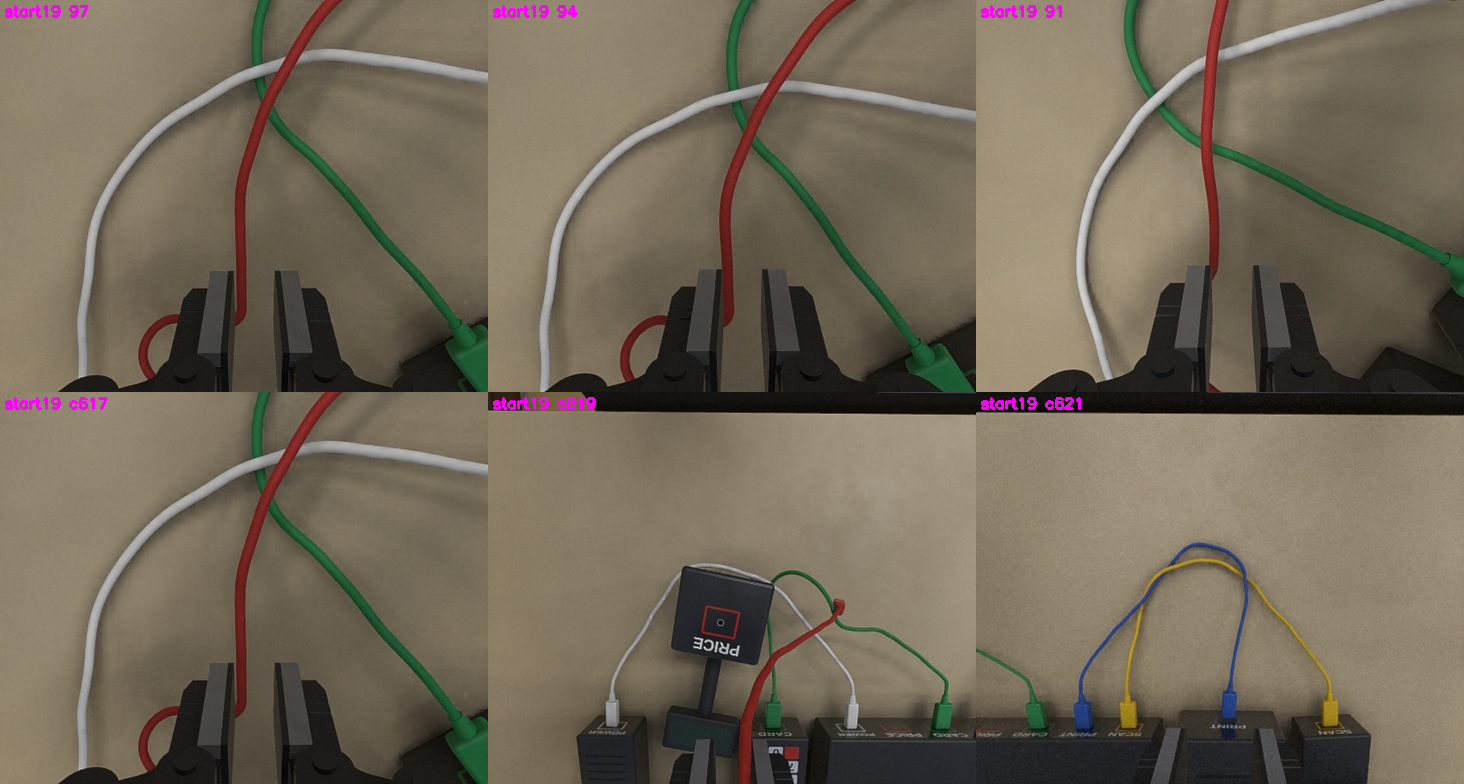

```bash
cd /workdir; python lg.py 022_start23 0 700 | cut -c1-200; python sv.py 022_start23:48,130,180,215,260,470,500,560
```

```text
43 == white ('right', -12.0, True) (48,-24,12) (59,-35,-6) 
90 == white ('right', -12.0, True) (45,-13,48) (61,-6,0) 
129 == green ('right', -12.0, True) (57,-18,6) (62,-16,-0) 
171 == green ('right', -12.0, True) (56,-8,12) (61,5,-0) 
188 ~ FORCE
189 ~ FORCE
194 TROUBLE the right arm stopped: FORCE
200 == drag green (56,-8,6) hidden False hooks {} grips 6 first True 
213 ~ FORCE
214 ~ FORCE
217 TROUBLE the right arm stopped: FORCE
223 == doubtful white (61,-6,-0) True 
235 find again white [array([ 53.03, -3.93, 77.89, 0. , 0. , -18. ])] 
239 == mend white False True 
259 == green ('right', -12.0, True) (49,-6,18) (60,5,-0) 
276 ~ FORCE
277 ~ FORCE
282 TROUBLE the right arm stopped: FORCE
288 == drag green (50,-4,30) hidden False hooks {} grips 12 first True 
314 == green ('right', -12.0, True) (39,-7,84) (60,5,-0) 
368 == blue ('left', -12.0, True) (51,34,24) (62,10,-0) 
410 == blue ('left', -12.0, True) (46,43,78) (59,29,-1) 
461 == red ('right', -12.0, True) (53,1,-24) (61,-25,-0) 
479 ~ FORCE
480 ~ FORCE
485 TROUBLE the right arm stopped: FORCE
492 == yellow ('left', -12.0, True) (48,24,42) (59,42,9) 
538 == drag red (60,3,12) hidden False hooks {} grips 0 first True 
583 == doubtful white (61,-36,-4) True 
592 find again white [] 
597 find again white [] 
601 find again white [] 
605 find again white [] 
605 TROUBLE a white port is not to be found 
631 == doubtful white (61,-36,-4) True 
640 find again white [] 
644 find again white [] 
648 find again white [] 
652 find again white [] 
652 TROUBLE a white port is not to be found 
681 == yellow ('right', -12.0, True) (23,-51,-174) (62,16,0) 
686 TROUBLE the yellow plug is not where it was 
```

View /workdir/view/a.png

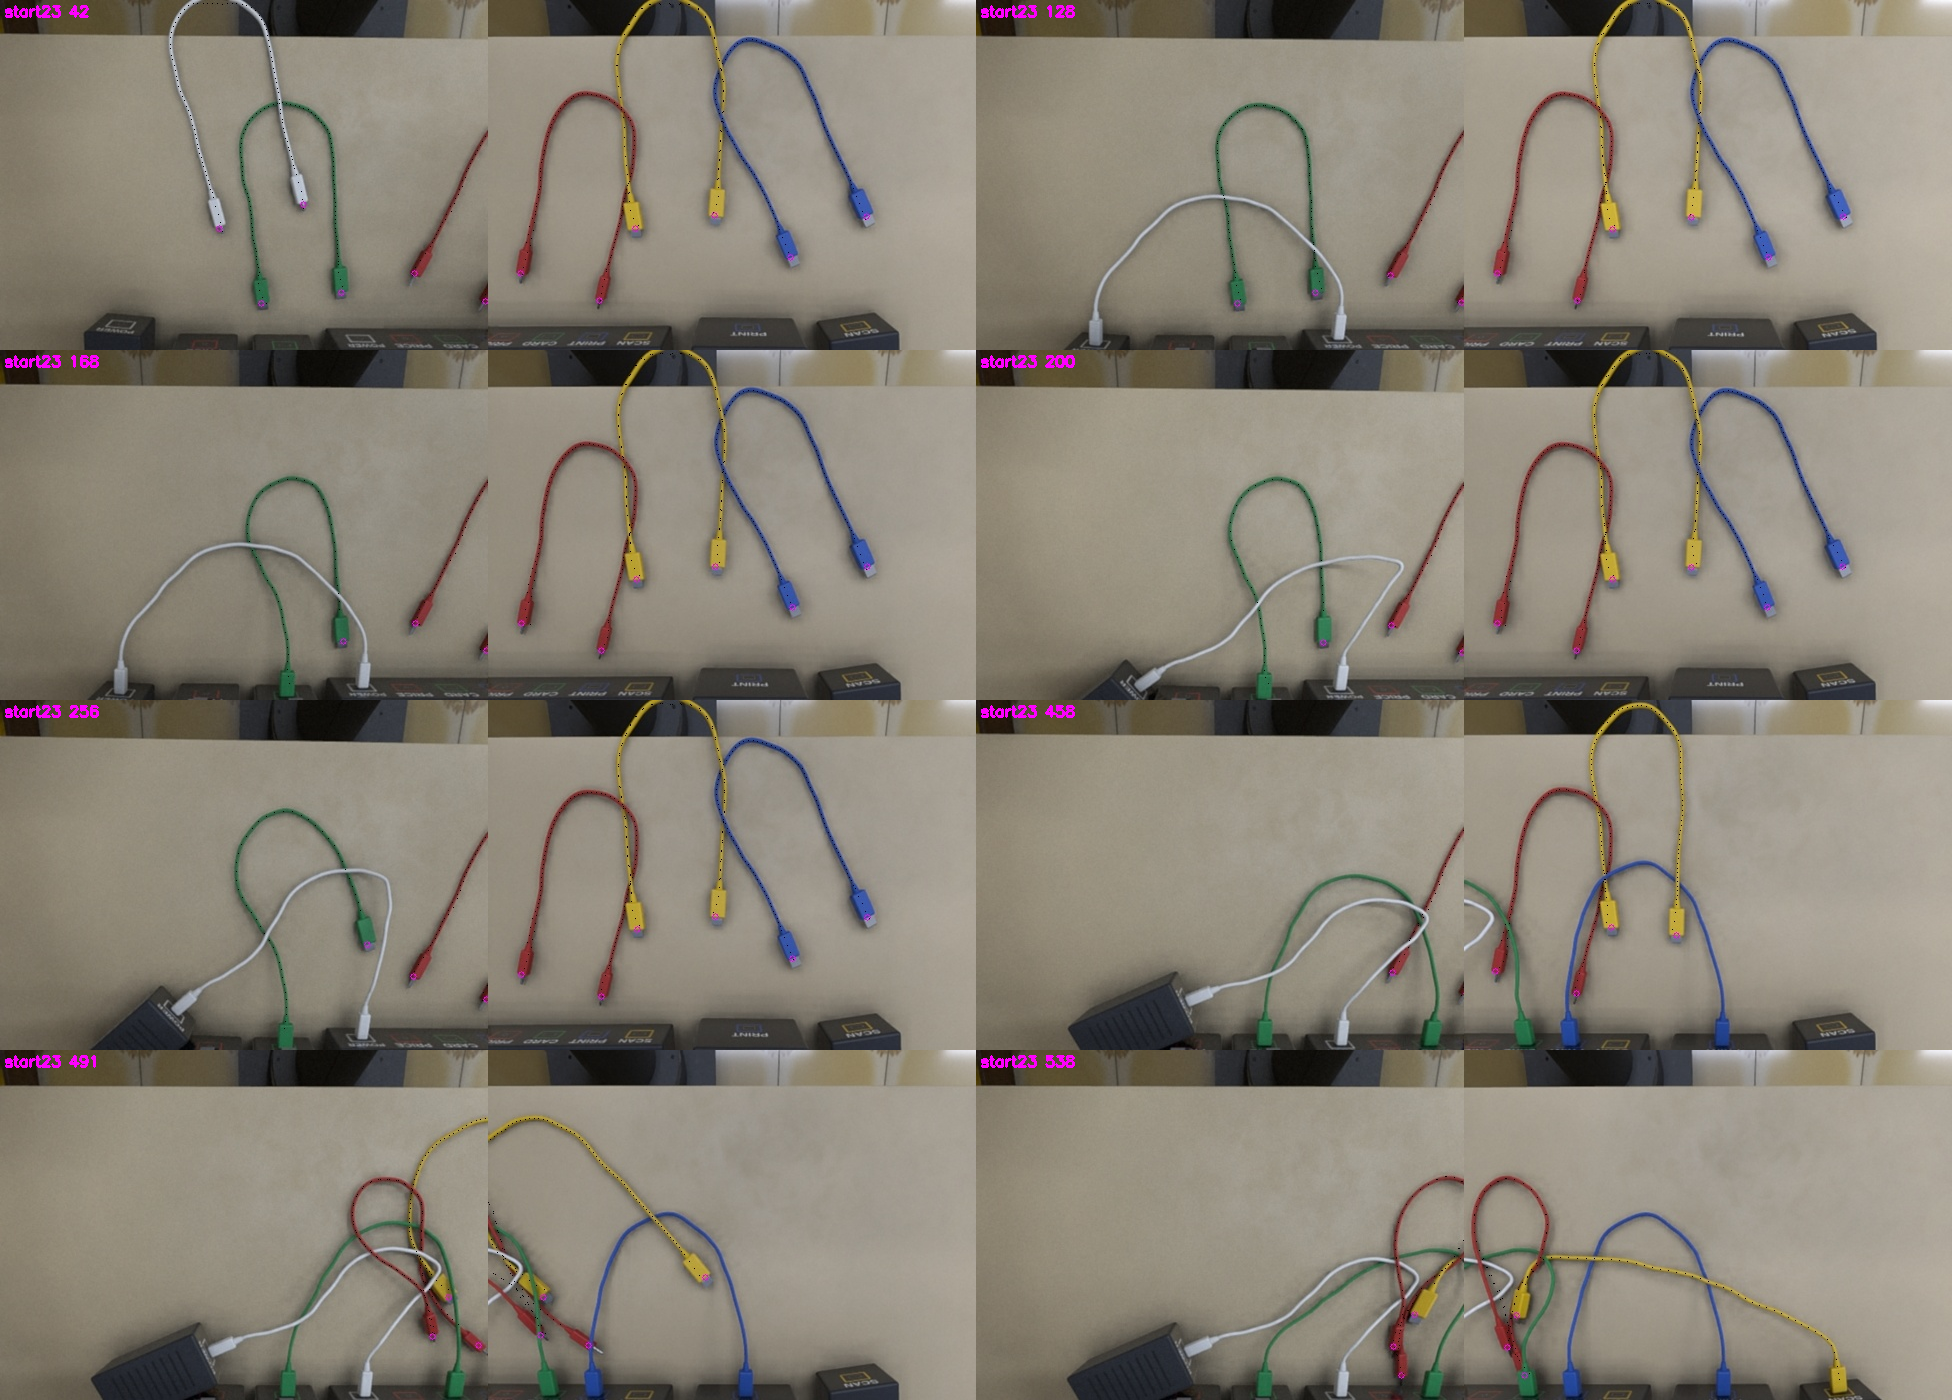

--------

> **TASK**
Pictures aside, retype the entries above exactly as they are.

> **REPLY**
```bash
cd /workdir; python lg.py 022_start23 0 700 | cut -c1-200; python sv.py 022_start23:48,130,180,215,260,470,500,560
```

```text
43 == white ('right', -12.0, True) (48,-24,12) (59,-35,-6) 
90 == white ('right', -12.0, True) (45,-13,48) (61,-6,0) 
129 == green ('right', -12.0, True) (57,-18,6) (62,-16,-0) 
171 == green ('right', -12.0, True) (56,-8,12) (61,5,-0) 
188 ~ FORCE
189 ~ FORCE
194 TROUBLE the right arm stopped: FORCE
200 == drag green (56,-8,6) hidden False hooks {} grips 6 first True 
213 ~ FORCE
214 ~ FORCE
217 TROUBLE the right arm stopped: FORCE
223 == doubtful white (61,-6,-0) True 
235 find again white [array([ 53.03, -3.93, 77.89, 0. , 0. , -18. ])] 
239 == mend white False True 
259 == green ('right', -12.0, True) (49,-6,18) (60,5,-0) 
276 ~ FORCE
277 ~ FORCE
282 TROUBLE the right arm stopped: FORCE
288 == drag green (50,-4,30) hidden False hooks {} grips 12 first True 
314 == green ('right', -12.0, True) (39,-7,84) (60,5,-0) 
368 == blue ('left', -12.0, True) (51,34,24) (62,10,-0) 
410 == blue ('left', -12.0, True) (46,43,78) (59,29,-1) 
461 == red ('right', -12.0, True) (53,1,-24) (61,-25,-0) 
479 ~ FORCE
480 ~ FORCE
485 TROUBLE the right arm stopped: FORCE
492 == yellow ('left', -12.0, True) (48,24,42) (59,42,9) 
538 == drag red (60,3,12) hidden False hooks {} grips 0 first True 
583 == doubtful white (61,-36,-4) True 
592 find again white [] 
597 find again white [] 
601 find again white [] 
605 find again white [] 
605 TROUBLE a white port is not to be found 
631 == doubtful white (61,-36,-4) True 
640 find again white [] 
644 find again white [] 
648 find again white [] 
652 find again white [] 
652 TROUBLE a white port is not to be found 
681 == yellow ('right', -12.0, True) (23,-51,-174) (62,16,0) 
686 TROUBLE the yellow plug is not where it was 
```

View /workdir/view/a.png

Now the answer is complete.